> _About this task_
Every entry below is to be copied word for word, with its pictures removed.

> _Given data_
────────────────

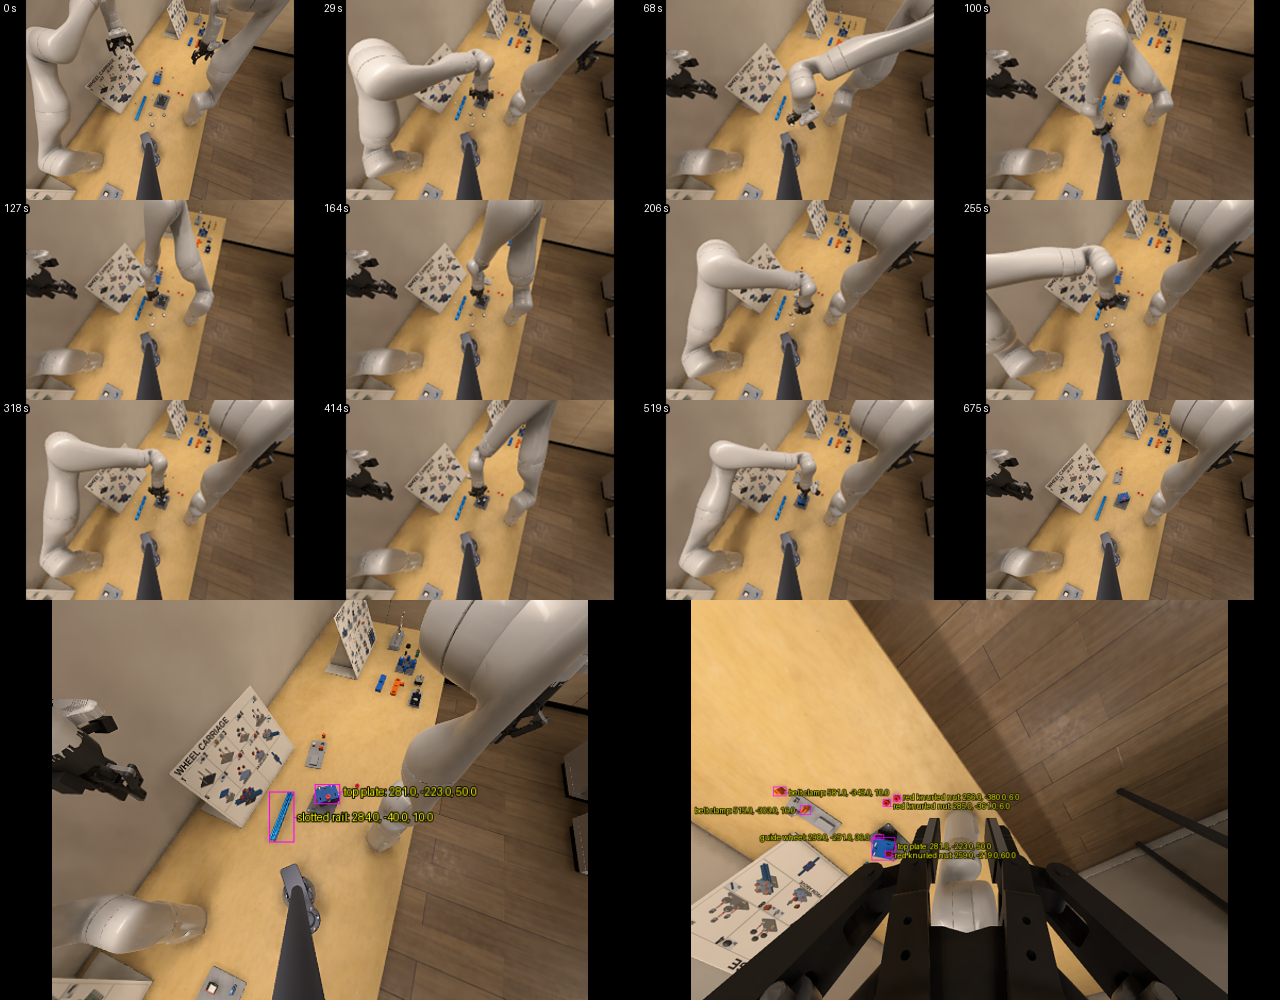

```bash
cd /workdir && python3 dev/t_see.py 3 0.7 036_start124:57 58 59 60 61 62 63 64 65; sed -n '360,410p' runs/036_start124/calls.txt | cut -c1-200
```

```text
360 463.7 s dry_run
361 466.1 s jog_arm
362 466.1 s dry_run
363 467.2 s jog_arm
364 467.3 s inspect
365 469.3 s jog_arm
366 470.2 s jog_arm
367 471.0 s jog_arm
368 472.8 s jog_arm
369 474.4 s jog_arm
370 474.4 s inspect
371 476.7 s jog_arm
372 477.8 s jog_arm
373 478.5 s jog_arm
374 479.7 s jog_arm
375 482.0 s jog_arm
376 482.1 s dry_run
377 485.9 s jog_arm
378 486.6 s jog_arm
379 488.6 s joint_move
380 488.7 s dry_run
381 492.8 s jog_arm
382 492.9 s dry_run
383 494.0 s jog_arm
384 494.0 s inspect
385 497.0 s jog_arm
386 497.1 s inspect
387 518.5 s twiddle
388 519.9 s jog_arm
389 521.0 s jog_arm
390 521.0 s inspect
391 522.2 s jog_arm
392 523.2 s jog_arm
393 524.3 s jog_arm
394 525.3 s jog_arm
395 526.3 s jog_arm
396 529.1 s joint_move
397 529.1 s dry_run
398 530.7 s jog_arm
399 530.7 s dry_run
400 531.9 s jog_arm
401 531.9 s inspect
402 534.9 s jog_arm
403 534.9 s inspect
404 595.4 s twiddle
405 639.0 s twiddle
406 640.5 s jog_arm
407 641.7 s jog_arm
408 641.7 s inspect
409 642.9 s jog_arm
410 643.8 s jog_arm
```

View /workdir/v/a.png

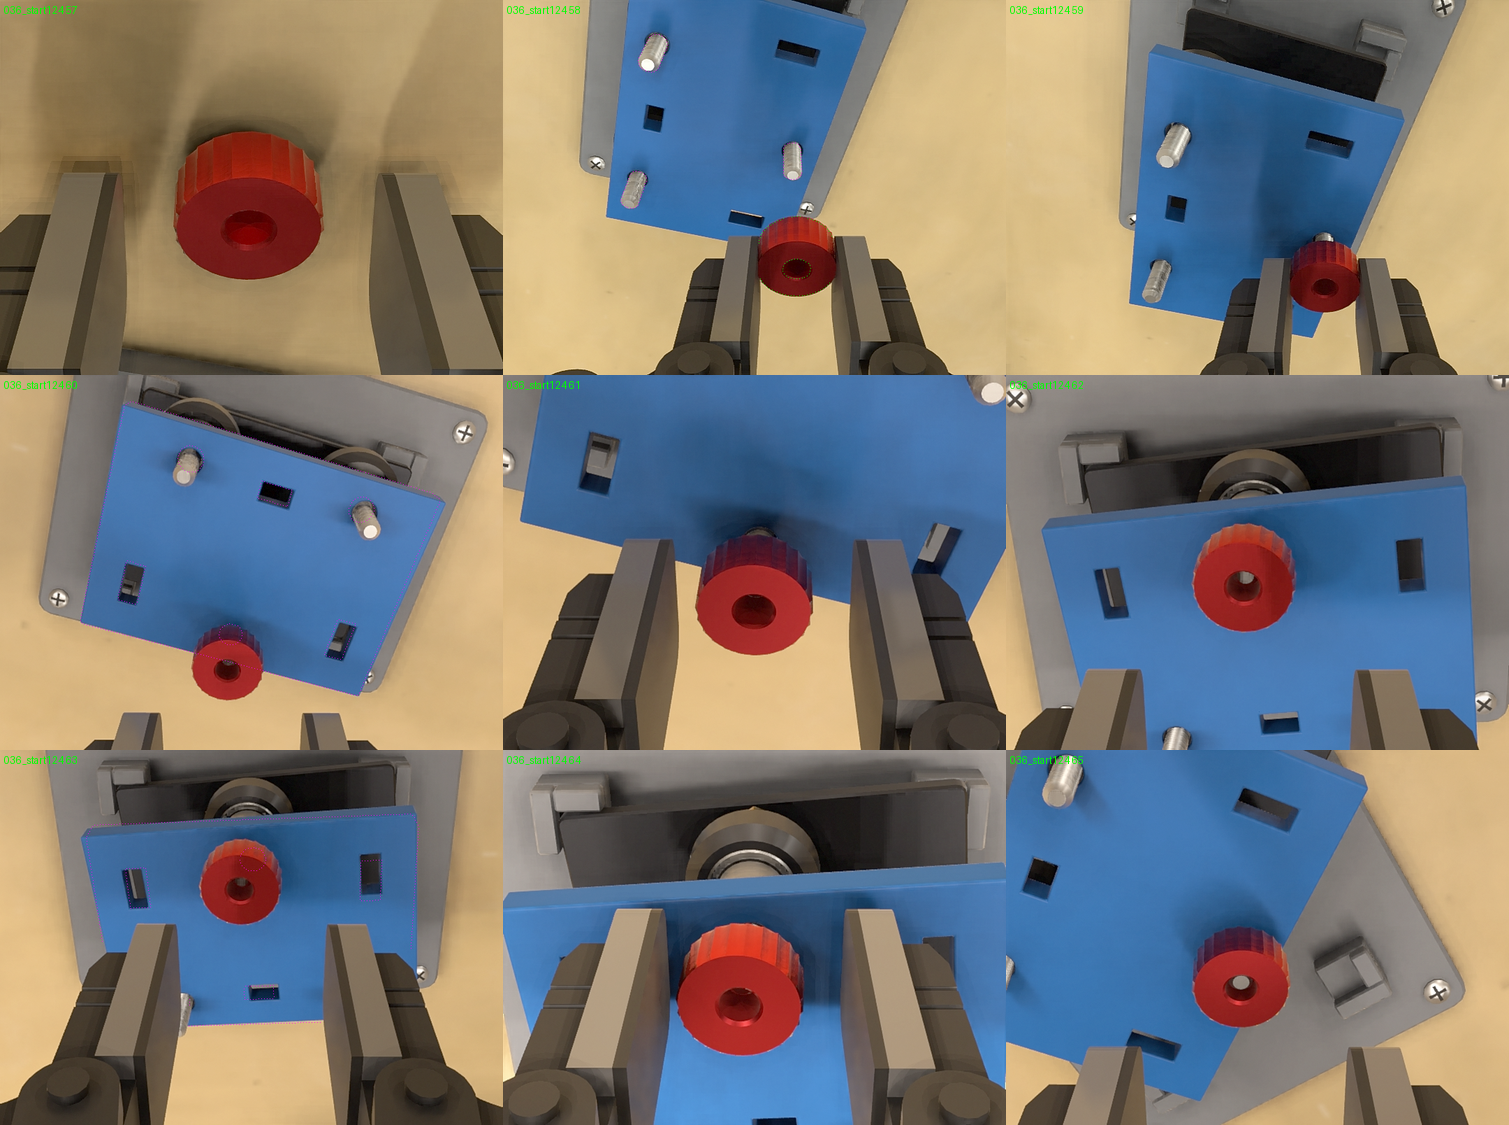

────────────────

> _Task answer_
```bash
cd /workdir && python3 dev/t_see.py 3 0.7 036_start124:57 58 59 60 61 62 63 64 65; sed -n '360,410p' runs/036_start124/calls.txt | cut -c1-200
```

```text
360 463.7 s dry_run
361 466.1 s jog_arm
362 466.1 s dry_run
363 467.2 s jog_arm
364 467.3 s inspect
365 469.3 s jog_arm
366 470.2 s jog_arm
367 471.0 s jog_arm
368 472.8 s jog_arm
369 474.4 s jog_arm
370 474.4 s inspect
371 476.7 s jog_arm
372 477.8 s jog_arm
373 478.5 s jog_arm
374 479.7 s jog_arm
375 482.0 s jog_arm
376 482.1 s dry_run
377 485.9 s jog_arm
378 486.6 s jog_arm
379 488.6 s joint_move
380 488.7 s dry_run
381 492.8 s jog_arm
382 492.9 s dry_run
383 494.0 s jog_arm
384 494.0 s inspect
385 497.0 s jog_arm
386 497.1 s inspect
387 518.5 s twiddle
388 519.9 s jog_arm
389 521.0 s jog_arm
390 521.0 s inspect
391 522.2 s jog_arm
392 523.2 s jog_arm
393 524.3 s jog_arm
394 525.3 s jog_arm
395 526.3 s jog_arm
396 529.1 s joint_move
397 529.1 s dry_run
398 530.7 s jog_arm
399 530.7 s dry_run
400 531.9 s jog_arm
401 531.9 s inspect
402 534.9 s jog_arm
403 534.9 s inspect
404 595.4 s twiddle
405 639.0 s twiddle
406 640.5 s jog_arm
407 641.7 s jog_arm
408 641.7 s inspect
409 642.9 s jog_arm
410 643.8 s jog_arm
```

View /workdir/v/a.png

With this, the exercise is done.